Supply chain finance
Supply chain finance
Supply chain finance is a source of short-term credit that optimises working capital for both buyer and seller.
Instead of relying on the creditworthiness of the supplier, the lender deals with the buyer. Suppliers effectively sell their invoices or sales receivables or debtors, at a discount, to banks or other financial providers, often called factors. Although they do not receive the full amount, suppliers get faster access to the money they are owed. That can then be used for working capital.
In effect the buyers get more time to pay. Instead of relying on the creditworthiness of the supplier, the bank or finance provider is relying on the creditworthiness of the buyer.
Supply chain finance generally uses a technology platform in order to automate transactions and track the invoice approval and settlement process from the initial raising of an invoice through to completion, when the invoice is paid.
- Supply chain finance is a technology-based business and financing process, which links the three parties to a transaction – buyer, seller and finance provider.
- Supply chain finance works especially well when the buyer has a better credit rating than the seller and can thus access capital at a lower cost.
- It reduces risk for the finance provider and works especially well when the buyer’s credit rating is better than that of the seller.
- Whilst the price paid for suppliers’ invoices will often be at a discount, supply chain finance does provide access to capital at a lower cost.
- Supply chain finance provides short-term credit that optimises working capital for both the buyer and the seller.

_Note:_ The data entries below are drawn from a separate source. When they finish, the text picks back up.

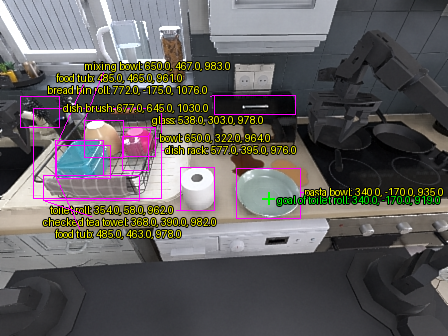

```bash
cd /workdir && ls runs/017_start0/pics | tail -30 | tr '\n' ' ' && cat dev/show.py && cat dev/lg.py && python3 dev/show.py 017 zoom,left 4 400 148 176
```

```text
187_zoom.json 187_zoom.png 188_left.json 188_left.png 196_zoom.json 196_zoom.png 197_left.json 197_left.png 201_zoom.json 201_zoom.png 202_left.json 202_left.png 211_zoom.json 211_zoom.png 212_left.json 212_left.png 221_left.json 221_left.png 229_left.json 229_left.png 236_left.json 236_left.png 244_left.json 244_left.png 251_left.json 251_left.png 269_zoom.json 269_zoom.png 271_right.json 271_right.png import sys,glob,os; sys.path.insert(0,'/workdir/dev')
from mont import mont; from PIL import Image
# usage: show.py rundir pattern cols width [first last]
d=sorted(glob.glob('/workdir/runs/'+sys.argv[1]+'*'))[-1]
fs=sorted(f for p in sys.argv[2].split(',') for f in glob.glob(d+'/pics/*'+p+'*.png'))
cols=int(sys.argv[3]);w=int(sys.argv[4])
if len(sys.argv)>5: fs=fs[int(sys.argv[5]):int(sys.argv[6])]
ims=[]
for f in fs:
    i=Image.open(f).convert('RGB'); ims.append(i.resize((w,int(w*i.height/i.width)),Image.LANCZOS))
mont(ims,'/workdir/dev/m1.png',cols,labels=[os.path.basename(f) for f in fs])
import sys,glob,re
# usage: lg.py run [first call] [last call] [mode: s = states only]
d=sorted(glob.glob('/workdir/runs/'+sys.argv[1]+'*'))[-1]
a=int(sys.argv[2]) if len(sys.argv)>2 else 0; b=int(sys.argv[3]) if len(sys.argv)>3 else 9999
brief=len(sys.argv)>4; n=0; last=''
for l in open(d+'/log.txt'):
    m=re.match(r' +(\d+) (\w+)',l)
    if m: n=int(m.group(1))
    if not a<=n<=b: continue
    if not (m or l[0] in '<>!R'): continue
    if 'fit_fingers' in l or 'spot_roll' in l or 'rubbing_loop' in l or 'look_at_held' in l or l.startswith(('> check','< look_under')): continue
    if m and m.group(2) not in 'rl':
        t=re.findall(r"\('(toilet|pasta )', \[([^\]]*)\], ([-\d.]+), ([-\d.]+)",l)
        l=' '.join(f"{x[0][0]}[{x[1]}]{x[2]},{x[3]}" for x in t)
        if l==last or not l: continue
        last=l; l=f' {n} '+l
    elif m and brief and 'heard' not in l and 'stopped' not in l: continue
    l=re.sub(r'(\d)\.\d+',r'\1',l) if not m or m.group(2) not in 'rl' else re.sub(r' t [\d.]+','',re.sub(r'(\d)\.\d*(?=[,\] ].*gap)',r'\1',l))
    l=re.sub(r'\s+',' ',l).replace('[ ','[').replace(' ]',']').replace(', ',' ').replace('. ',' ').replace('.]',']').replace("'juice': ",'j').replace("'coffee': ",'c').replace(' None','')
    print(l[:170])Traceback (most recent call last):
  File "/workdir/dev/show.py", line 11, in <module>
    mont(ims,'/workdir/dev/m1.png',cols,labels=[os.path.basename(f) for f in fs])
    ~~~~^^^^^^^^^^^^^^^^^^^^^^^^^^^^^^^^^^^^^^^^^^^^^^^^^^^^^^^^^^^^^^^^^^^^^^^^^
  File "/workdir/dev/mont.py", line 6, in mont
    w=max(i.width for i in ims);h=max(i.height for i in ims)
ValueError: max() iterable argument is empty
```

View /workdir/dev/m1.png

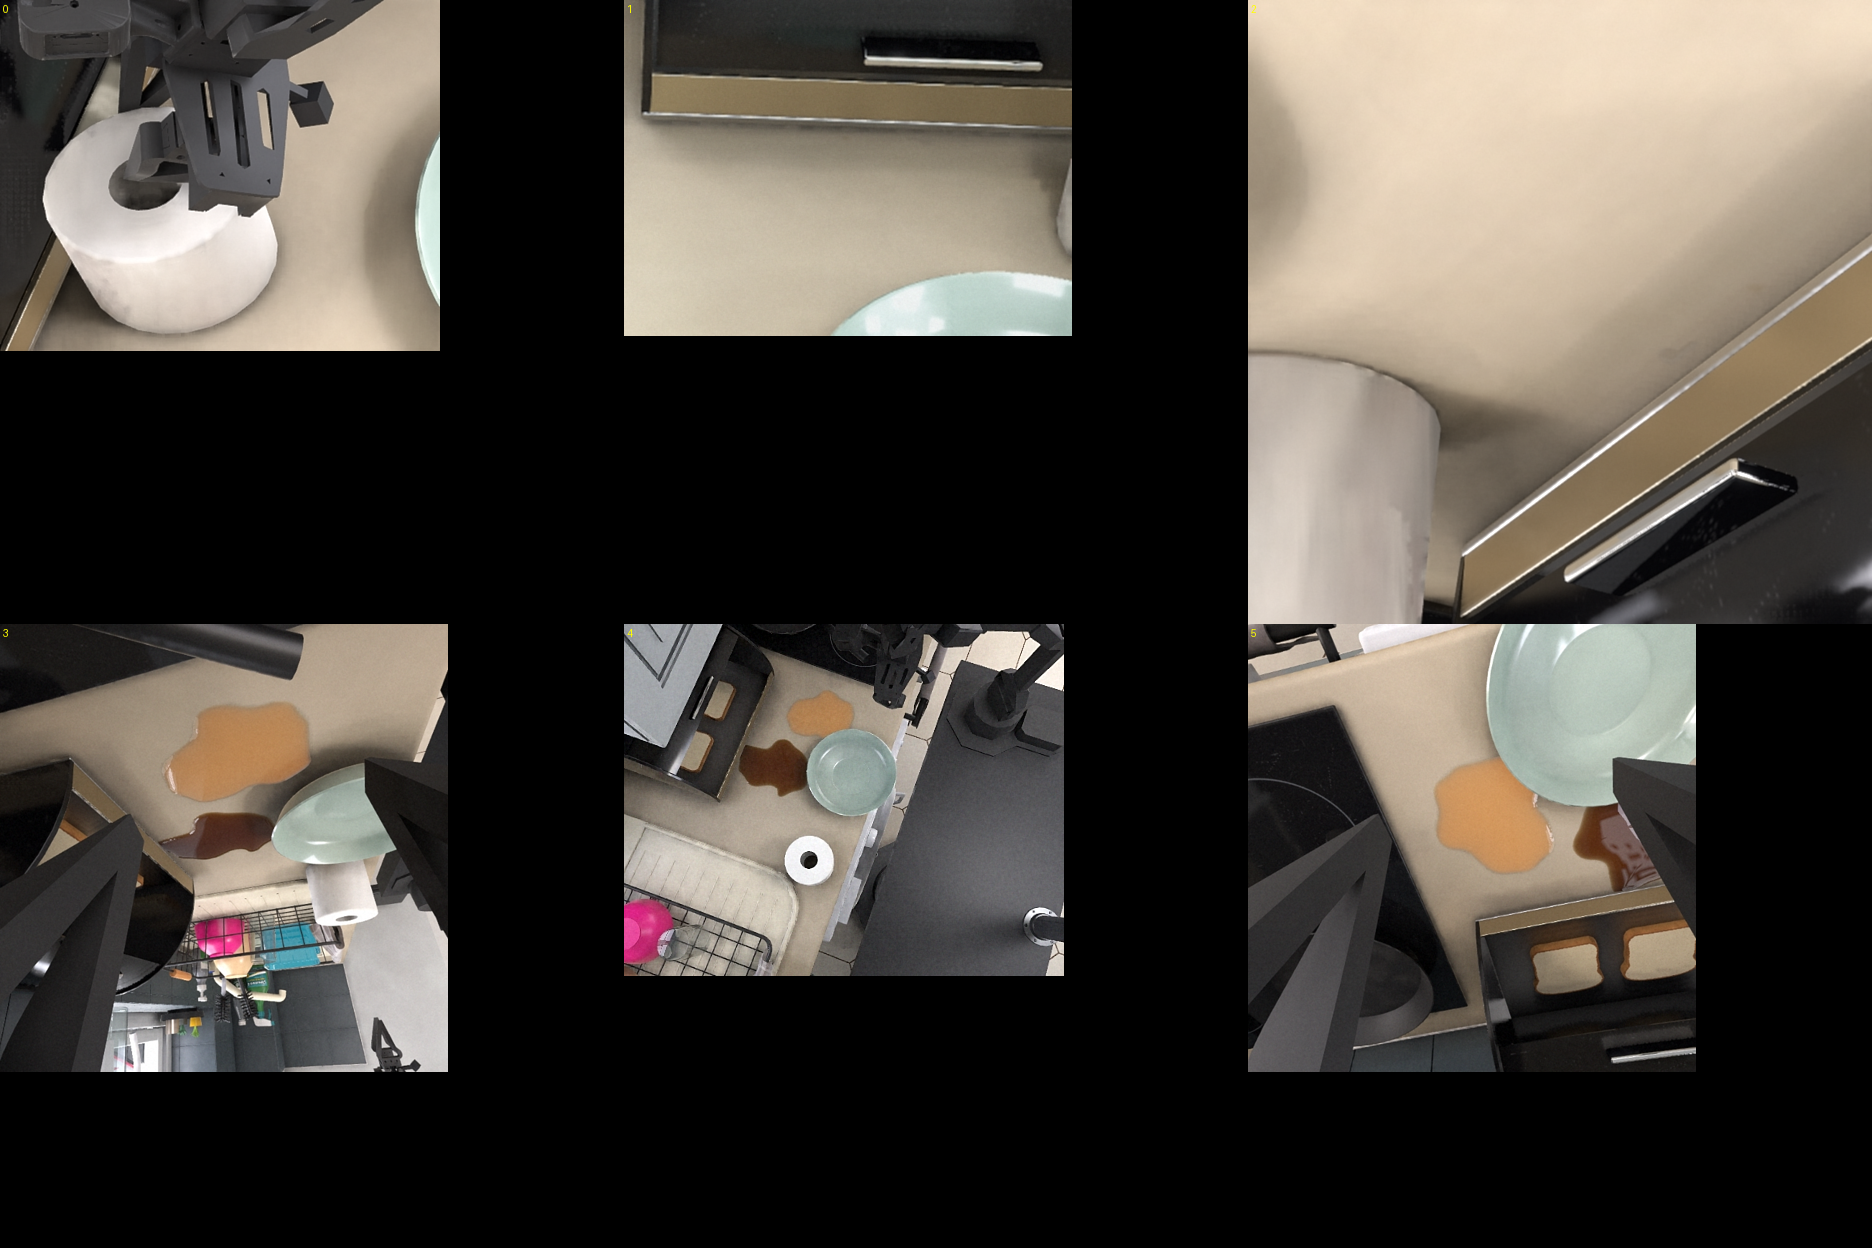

Supply chain finance variations?
There are several variations to supply chain finance transactions – they are still funded by the finance provider or bank and still ultimately rely on the buyer’s credit rating:
- extension of buyer’s accounts payable terms
- inventory finance
- payables discounting
Why supply chain finance could benefit your business
The buyer can use the fact that their better credit rating is being used to support the use of supply chain finance, to negotiate better terms from the seller. This may be an extension of payment terms, which may release cash to be used by the buyer for other purposes. The seller benefits from access to cheaper capital, and/or the option to sell its receivables for immediate payment.